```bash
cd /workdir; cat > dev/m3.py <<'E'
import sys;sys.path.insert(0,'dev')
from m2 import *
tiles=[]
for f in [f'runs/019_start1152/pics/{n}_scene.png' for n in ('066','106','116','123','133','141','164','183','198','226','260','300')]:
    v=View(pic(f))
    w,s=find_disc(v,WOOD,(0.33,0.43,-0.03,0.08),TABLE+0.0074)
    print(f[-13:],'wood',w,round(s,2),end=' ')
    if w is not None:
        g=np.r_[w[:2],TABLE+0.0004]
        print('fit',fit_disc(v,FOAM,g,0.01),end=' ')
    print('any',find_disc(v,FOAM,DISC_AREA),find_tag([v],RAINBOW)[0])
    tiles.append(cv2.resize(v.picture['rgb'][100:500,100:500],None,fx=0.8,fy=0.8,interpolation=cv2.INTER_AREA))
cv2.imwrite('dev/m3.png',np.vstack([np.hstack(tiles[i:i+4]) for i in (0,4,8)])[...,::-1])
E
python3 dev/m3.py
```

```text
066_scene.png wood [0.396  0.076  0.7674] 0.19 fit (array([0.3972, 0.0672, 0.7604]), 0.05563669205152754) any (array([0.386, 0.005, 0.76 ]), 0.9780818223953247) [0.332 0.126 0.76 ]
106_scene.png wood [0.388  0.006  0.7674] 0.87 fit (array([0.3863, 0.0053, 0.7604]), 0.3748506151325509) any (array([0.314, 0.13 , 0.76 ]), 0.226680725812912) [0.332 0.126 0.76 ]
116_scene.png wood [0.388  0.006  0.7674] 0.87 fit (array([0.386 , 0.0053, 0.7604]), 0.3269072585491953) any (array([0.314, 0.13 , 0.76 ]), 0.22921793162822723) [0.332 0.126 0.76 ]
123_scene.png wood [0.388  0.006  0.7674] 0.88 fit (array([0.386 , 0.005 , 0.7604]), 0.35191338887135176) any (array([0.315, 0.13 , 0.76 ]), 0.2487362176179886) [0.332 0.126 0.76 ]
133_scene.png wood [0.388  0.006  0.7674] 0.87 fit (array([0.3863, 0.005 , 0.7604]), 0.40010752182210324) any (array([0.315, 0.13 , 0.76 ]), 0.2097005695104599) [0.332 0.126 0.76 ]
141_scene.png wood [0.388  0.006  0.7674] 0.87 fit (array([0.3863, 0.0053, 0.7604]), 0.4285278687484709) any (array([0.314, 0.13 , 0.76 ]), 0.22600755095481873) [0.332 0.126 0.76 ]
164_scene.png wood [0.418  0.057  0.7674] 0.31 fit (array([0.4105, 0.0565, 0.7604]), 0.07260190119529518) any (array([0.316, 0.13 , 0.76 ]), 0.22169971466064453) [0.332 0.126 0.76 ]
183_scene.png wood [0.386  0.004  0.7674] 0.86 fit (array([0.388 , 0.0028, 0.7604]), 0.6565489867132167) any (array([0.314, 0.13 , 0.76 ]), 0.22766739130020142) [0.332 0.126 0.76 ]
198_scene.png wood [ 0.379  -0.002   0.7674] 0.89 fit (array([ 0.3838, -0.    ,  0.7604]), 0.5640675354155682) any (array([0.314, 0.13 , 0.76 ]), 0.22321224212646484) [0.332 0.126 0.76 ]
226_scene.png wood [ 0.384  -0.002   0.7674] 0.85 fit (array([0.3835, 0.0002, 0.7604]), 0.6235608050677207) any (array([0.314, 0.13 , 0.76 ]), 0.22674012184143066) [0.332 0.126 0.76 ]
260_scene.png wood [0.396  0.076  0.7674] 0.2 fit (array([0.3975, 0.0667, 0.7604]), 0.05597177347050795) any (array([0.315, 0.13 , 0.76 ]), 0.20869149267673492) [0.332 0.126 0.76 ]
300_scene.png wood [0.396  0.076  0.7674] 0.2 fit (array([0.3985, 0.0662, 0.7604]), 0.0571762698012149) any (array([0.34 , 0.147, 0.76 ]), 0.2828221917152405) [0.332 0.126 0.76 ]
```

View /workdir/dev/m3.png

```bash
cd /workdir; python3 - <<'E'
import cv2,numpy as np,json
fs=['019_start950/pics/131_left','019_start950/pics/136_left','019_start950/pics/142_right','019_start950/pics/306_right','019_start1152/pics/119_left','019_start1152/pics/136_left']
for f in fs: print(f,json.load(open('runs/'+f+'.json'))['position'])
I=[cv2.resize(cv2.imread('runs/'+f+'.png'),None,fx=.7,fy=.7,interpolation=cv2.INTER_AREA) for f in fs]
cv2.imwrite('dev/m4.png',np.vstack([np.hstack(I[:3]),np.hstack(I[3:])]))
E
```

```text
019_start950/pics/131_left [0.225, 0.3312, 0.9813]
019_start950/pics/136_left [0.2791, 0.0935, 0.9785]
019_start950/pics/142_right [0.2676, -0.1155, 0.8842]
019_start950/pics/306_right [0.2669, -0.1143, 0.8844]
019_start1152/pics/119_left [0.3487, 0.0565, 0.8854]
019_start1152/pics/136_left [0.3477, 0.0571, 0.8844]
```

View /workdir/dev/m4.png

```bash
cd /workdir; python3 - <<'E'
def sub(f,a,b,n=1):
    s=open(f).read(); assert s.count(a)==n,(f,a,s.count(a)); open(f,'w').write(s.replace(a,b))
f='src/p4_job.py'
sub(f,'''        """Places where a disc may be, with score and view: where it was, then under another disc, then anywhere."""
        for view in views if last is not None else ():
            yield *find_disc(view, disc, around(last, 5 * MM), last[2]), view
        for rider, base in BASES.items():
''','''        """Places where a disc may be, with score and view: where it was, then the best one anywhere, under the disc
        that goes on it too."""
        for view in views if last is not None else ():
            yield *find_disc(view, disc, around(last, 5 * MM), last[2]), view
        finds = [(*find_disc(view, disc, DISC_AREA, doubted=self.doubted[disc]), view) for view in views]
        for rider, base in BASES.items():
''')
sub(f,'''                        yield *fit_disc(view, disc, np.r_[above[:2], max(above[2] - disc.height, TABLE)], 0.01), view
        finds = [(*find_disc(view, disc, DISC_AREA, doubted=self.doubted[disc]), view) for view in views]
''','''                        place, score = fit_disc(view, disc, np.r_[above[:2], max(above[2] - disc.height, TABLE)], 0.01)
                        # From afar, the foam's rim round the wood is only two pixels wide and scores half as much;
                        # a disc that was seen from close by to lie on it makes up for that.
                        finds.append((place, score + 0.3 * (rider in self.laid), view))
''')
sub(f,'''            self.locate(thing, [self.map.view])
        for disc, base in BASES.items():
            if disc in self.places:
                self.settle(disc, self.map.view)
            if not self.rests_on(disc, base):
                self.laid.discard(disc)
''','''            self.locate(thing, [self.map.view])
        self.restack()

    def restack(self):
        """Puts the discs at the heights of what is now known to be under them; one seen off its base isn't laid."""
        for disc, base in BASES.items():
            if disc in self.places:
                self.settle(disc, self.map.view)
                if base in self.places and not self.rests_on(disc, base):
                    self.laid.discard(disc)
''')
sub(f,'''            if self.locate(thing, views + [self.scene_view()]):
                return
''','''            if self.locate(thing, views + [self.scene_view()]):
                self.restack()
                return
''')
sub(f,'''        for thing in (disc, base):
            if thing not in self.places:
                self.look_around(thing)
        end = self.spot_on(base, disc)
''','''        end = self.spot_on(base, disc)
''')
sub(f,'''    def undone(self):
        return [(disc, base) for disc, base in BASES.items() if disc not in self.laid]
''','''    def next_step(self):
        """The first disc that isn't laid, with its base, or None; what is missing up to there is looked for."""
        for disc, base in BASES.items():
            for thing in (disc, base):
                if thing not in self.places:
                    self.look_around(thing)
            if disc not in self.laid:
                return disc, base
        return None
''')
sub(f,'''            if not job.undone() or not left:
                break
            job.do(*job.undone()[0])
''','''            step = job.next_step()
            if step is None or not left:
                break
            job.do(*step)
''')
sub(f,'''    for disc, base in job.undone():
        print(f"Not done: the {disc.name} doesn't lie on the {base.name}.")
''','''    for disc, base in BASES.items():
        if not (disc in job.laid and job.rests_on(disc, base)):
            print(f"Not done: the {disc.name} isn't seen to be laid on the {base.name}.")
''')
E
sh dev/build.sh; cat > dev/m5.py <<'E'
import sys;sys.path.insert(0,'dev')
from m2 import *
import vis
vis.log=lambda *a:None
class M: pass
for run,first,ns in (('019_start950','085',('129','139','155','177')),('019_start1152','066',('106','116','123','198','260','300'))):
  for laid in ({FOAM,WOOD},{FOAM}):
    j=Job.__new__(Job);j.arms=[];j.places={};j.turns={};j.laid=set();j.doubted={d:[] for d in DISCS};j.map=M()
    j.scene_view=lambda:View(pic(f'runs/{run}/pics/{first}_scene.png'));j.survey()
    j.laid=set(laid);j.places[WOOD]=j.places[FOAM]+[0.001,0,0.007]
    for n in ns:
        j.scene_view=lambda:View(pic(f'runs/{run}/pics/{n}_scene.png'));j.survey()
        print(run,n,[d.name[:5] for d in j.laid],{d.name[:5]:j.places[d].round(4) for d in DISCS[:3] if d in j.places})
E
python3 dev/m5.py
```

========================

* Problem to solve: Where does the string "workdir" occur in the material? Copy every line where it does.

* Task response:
cd /workdir; cat > dev/m3.py <<'E'
View /workdir/dev/m3.png
cd /workdir; python3 - <<'E'
View /workdir/dev/m4.png
cd /workdir; python3 - <<'E'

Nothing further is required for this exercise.